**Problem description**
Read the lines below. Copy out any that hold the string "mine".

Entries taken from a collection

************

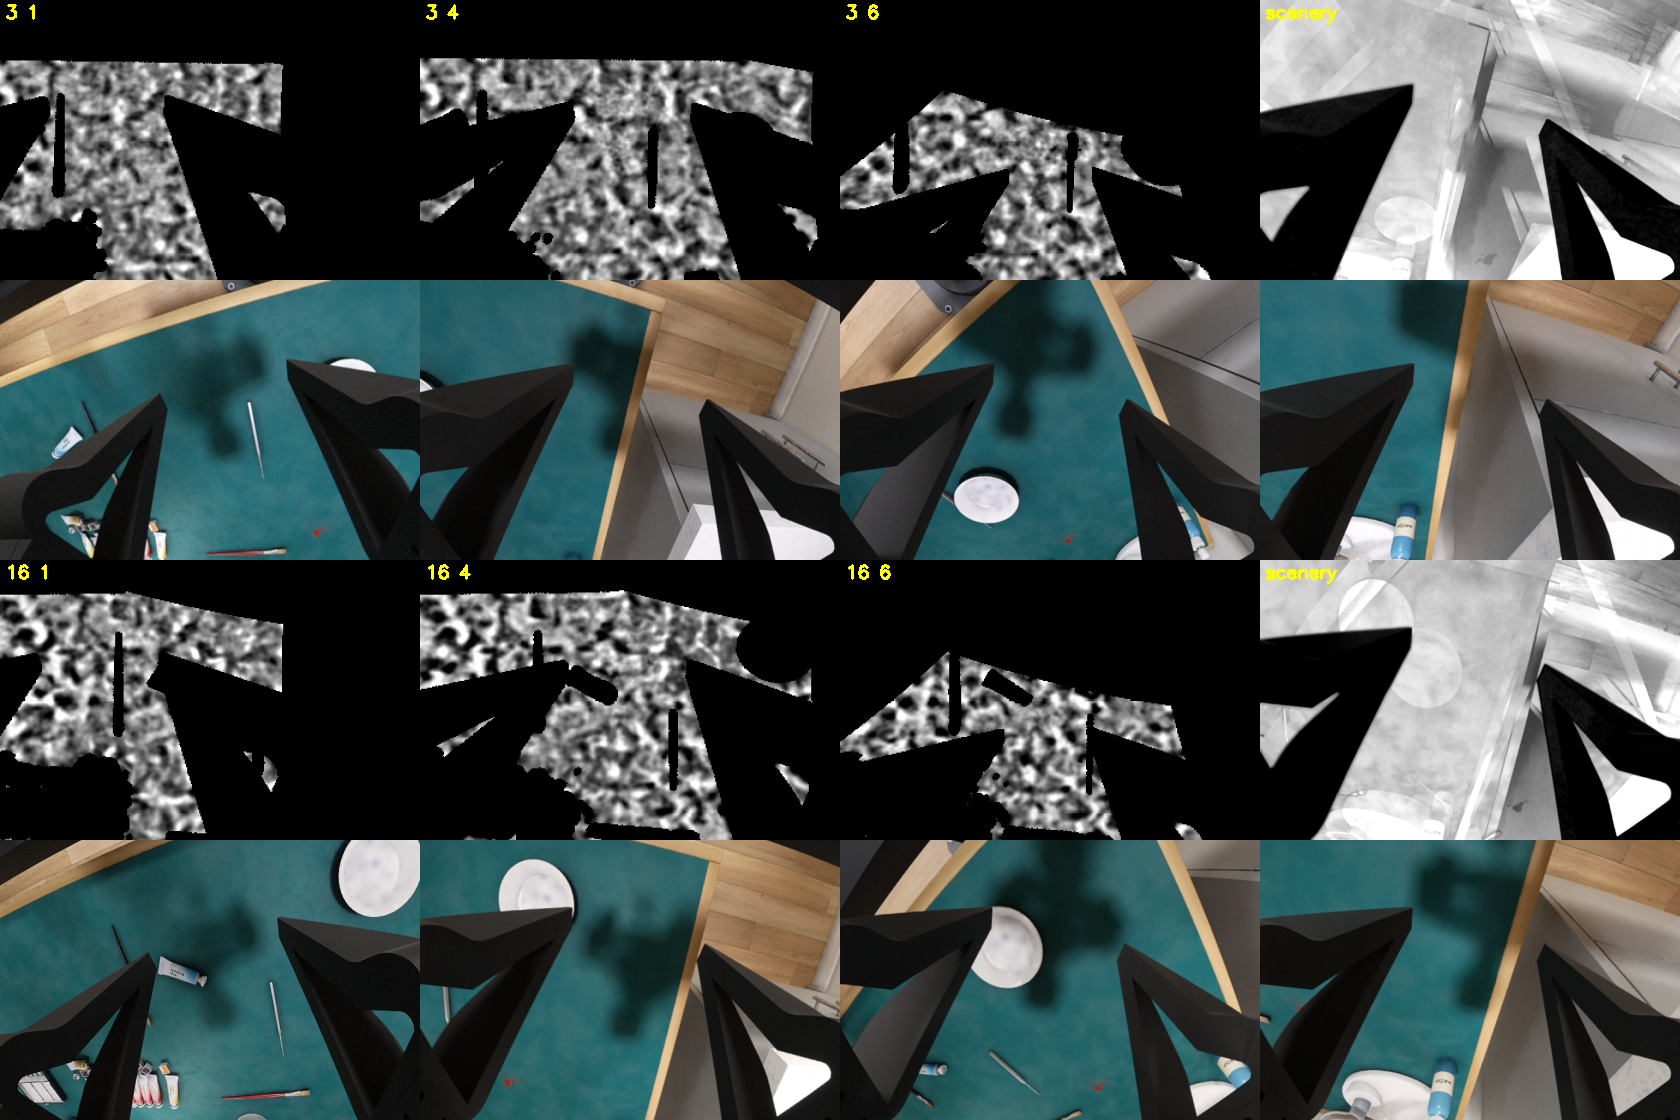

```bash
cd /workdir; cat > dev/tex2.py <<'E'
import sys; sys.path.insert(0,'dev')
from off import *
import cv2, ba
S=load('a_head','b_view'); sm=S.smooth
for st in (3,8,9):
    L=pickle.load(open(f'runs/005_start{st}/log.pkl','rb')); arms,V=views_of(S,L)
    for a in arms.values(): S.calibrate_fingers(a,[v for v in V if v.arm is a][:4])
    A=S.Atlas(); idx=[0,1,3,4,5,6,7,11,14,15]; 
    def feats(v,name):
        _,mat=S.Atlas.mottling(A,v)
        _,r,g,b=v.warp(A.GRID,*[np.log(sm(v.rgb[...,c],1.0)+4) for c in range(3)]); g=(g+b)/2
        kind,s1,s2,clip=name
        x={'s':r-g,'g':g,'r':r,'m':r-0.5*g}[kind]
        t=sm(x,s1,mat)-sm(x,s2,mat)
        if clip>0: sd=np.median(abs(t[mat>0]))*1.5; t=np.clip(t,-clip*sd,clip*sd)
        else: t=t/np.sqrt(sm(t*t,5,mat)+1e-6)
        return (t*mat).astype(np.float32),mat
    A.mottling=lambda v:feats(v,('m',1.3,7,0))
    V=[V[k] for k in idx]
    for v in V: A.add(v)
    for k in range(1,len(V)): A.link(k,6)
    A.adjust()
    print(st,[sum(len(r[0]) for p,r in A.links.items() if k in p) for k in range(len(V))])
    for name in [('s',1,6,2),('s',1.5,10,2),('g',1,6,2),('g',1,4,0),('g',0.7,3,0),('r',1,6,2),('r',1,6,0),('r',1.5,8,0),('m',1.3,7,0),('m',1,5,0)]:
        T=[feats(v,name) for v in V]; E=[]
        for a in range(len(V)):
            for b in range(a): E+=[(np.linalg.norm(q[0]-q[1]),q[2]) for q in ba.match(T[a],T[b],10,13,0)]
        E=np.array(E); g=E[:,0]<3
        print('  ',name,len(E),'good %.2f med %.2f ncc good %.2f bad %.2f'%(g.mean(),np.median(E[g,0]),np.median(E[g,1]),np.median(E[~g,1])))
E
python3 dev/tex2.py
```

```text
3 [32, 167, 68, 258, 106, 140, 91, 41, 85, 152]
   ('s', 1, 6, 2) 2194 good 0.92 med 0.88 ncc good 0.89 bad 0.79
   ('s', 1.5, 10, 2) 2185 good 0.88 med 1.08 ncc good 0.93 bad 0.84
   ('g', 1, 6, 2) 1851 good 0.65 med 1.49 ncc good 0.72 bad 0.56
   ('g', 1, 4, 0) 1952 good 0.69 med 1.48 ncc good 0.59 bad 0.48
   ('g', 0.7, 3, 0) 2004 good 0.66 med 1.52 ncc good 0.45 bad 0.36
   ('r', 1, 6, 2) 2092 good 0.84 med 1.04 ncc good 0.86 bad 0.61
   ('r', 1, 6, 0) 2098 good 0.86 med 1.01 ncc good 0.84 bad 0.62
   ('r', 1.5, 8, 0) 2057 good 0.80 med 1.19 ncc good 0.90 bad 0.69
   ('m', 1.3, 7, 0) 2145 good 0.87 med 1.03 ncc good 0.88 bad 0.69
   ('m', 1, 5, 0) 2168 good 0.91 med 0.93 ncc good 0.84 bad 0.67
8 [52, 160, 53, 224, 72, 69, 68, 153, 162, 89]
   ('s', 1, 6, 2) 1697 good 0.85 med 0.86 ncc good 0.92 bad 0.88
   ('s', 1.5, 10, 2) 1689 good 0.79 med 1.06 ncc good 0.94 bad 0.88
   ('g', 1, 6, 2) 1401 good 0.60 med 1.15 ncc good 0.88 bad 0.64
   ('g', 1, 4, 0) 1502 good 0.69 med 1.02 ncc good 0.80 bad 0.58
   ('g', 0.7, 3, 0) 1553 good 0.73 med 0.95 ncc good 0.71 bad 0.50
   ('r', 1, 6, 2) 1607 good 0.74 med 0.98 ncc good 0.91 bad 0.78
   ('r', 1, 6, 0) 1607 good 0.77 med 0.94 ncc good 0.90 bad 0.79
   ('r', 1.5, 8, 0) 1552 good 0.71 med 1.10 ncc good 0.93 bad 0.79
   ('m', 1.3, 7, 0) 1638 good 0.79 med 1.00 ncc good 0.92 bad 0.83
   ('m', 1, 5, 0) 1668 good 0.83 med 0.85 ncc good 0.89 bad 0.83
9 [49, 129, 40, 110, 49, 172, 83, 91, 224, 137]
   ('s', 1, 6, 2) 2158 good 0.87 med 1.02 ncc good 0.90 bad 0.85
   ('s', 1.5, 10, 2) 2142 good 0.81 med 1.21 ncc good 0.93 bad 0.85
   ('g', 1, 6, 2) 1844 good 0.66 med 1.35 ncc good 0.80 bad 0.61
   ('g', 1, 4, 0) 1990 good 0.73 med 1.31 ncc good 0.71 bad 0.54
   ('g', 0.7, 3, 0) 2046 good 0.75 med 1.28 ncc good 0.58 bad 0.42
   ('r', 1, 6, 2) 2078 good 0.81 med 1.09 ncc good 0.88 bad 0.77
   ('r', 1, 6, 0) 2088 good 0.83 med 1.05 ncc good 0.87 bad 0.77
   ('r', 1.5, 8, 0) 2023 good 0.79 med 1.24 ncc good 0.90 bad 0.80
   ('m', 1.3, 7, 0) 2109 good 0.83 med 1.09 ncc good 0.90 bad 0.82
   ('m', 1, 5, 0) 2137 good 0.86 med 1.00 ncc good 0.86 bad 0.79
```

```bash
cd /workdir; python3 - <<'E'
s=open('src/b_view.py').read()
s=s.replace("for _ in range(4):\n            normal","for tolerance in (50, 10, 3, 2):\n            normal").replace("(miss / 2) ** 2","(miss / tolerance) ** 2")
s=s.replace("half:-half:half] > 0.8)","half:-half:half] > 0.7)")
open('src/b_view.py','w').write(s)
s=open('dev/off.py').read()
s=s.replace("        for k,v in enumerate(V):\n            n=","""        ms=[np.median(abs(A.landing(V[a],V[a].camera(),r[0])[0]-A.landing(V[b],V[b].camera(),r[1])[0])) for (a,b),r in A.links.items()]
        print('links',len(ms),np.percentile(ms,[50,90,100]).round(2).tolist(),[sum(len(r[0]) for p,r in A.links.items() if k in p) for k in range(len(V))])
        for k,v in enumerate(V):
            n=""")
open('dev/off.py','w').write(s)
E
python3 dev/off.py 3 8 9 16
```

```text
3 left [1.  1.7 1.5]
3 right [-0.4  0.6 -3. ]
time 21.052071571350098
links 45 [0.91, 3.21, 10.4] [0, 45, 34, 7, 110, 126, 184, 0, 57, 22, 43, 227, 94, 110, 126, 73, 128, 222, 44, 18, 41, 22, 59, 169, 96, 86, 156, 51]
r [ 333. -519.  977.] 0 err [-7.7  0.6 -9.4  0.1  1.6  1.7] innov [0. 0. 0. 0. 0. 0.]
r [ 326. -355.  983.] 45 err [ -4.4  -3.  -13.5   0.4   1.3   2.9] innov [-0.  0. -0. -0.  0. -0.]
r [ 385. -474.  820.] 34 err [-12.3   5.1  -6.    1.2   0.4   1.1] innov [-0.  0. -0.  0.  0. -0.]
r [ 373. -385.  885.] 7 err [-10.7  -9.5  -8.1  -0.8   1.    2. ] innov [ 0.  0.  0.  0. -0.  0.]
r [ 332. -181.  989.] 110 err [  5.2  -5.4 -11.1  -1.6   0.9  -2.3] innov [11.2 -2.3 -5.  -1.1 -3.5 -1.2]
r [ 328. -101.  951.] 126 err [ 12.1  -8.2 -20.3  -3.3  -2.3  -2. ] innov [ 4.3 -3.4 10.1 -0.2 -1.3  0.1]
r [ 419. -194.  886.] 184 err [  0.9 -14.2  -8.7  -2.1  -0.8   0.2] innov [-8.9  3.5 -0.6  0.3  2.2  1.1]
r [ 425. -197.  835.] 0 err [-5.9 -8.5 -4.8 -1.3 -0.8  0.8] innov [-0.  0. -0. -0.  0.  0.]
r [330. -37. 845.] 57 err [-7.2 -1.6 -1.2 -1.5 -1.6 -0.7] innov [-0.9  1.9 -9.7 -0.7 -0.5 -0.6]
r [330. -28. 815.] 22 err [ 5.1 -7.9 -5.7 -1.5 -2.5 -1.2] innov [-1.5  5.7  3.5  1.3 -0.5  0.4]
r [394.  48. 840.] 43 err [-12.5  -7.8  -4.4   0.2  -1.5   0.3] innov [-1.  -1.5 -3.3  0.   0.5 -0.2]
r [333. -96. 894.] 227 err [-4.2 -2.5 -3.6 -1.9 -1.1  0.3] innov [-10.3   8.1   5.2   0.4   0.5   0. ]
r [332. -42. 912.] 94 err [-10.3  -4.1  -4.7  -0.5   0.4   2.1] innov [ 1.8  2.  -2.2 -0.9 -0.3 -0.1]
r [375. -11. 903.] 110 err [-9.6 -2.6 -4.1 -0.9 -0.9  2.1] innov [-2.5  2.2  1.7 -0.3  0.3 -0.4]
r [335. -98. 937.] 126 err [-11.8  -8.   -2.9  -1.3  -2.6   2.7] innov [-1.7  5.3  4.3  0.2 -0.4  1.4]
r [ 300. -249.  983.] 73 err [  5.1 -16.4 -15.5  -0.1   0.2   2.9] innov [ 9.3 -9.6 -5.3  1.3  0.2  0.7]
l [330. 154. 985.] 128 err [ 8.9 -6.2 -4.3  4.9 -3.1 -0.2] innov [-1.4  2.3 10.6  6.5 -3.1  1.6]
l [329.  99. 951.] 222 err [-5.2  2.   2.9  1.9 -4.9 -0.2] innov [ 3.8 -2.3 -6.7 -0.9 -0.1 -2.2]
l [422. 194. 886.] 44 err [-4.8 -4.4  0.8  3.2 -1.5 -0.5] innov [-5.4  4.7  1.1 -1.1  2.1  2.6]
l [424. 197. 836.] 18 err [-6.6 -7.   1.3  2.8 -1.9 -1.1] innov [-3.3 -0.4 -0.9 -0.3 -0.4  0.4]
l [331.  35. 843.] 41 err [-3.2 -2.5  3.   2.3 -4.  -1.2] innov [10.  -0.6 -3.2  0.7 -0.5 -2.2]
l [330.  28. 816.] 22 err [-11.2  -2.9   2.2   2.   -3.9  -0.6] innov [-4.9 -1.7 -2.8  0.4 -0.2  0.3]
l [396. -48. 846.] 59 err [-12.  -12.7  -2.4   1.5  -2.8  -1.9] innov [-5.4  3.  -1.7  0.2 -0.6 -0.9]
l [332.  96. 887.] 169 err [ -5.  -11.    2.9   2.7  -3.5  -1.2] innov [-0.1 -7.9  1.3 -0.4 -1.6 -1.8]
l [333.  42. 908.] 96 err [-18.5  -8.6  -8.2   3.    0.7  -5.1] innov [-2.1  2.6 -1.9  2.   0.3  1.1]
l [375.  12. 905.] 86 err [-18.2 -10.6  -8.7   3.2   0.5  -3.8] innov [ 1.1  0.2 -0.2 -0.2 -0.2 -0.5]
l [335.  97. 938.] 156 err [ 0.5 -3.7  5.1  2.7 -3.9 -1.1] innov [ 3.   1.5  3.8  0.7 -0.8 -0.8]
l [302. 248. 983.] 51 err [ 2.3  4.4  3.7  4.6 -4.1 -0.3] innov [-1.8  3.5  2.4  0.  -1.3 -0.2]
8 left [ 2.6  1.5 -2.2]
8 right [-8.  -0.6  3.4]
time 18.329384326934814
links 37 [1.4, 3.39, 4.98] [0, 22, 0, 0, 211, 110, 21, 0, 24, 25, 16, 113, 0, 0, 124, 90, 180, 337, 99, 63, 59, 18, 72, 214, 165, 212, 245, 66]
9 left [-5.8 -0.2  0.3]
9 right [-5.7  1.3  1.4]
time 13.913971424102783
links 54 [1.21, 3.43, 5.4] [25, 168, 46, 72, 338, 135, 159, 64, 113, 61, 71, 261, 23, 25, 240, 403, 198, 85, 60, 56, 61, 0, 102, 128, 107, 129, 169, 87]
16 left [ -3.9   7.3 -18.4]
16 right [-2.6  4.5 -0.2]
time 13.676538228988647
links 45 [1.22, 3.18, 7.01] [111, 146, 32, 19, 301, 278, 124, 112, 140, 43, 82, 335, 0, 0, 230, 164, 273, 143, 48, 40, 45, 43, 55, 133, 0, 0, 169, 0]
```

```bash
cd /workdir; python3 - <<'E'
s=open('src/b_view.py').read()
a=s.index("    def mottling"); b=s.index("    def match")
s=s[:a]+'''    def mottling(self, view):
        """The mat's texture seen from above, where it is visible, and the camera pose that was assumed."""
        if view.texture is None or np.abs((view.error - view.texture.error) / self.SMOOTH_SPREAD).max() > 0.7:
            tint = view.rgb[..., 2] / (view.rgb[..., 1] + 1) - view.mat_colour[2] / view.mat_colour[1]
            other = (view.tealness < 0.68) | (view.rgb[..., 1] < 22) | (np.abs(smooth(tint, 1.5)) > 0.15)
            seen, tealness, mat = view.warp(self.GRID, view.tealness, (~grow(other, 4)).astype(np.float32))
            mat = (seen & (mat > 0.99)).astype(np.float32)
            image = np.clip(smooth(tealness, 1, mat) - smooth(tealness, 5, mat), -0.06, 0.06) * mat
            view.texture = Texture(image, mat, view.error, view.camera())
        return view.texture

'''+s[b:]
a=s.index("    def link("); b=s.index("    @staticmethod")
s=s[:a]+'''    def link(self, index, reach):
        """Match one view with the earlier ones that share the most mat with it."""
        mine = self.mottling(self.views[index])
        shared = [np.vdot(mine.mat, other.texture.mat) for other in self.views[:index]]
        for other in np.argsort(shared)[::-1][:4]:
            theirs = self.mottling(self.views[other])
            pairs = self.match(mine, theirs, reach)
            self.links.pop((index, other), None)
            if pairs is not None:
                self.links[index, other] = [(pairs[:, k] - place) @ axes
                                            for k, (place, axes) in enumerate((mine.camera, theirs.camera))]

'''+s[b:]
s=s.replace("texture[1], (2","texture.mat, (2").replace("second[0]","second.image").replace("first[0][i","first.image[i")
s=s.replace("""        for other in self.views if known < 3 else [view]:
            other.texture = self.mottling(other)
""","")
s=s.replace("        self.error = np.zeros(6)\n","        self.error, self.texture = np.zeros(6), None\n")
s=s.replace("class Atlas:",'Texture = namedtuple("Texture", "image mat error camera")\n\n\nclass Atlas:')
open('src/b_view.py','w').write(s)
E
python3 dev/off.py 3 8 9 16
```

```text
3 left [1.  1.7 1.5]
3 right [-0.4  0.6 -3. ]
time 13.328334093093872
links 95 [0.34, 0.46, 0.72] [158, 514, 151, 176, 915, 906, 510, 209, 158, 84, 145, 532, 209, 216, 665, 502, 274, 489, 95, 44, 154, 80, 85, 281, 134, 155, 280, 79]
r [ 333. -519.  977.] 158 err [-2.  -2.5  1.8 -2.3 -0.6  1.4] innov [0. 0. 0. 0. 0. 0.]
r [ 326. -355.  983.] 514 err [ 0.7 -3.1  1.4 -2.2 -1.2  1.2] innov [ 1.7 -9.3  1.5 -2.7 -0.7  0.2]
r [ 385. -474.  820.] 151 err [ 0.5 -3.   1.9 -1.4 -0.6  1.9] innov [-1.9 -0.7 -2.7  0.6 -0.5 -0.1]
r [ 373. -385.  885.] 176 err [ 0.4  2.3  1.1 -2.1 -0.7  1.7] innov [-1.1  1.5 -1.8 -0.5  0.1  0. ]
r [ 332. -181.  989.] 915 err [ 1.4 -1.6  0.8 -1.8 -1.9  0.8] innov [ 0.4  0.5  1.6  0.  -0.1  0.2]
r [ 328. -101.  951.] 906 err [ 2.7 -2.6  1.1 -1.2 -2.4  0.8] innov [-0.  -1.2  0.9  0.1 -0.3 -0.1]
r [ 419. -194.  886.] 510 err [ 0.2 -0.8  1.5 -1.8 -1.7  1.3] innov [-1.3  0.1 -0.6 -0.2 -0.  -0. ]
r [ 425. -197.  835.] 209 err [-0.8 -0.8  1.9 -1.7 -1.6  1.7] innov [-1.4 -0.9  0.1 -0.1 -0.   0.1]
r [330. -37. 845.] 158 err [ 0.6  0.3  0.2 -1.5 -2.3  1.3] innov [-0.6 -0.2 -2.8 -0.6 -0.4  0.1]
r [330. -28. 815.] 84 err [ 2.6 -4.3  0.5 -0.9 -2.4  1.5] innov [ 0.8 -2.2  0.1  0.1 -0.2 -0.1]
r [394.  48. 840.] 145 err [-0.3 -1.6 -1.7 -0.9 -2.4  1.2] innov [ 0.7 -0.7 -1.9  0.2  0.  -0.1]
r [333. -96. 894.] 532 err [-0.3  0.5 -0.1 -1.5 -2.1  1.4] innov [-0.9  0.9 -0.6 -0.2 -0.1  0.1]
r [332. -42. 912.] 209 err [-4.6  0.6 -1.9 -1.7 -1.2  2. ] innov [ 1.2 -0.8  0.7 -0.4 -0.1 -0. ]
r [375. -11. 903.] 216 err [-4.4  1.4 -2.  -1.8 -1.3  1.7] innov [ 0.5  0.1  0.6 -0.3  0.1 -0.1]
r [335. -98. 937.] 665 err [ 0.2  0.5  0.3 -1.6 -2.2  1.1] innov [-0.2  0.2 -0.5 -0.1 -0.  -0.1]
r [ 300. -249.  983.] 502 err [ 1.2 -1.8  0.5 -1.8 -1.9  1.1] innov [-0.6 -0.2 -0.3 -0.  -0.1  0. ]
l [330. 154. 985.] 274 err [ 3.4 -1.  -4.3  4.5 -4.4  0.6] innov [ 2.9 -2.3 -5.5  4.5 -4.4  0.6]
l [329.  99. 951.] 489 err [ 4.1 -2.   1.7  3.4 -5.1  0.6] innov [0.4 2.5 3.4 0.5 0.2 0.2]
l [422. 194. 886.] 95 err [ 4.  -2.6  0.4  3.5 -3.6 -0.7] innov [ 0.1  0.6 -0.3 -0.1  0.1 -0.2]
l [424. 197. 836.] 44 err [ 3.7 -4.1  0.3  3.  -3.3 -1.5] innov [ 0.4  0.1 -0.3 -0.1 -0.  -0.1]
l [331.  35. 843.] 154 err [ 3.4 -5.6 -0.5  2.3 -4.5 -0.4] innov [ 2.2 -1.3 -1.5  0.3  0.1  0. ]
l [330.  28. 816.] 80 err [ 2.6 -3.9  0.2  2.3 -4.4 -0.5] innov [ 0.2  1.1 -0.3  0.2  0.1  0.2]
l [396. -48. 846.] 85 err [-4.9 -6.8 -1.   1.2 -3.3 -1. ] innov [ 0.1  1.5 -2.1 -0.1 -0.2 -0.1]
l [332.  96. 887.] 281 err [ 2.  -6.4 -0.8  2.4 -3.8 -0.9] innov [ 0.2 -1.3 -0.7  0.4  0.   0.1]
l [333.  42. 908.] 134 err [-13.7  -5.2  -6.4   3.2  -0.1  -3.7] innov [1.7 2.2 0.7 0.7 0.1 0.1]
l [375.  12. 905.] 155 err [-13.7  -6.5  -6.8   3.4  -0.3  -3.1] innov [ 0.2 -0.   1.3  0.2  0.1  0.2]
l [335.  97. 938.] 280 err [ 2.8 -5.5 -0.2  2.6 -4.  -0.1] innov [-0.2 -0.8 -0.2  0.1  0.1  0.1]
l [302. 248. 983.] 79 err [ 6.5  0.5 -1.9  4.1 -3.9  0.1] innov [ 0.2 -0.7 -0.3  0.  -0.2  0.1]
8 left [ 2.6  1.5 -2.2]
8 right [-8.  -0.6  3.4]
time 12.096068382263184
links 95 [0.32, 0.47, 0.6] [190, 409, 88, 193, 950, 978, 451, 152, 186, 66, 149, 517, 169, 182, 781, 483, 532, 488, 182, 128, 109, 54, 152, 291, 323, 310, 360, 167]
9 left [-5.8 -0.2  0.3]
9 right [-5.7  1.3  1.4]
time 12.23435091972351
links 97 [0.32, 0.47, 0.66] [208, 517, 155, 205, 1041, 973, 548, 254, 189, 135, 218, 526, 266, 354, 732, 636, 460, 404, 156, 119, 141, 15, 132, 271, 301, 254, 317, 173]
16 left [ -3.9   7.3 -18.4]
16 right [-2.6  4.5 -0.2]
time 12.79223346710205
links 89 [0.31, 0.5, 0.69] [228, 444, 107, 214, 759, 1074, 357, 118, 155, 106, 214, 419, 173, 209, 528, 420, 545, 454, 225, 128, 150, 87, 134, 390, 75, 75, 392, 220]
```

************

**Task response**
        mine = self.mottling(self.views[index])
        shared = [np.vdot(mine.mat, other.texture.mat) for other in self.views[:index]]
            pairs = self.match(mine, theirs, reach)
                                            for k, (place, axes) in enumerate((mine.camera, theirs.camera))]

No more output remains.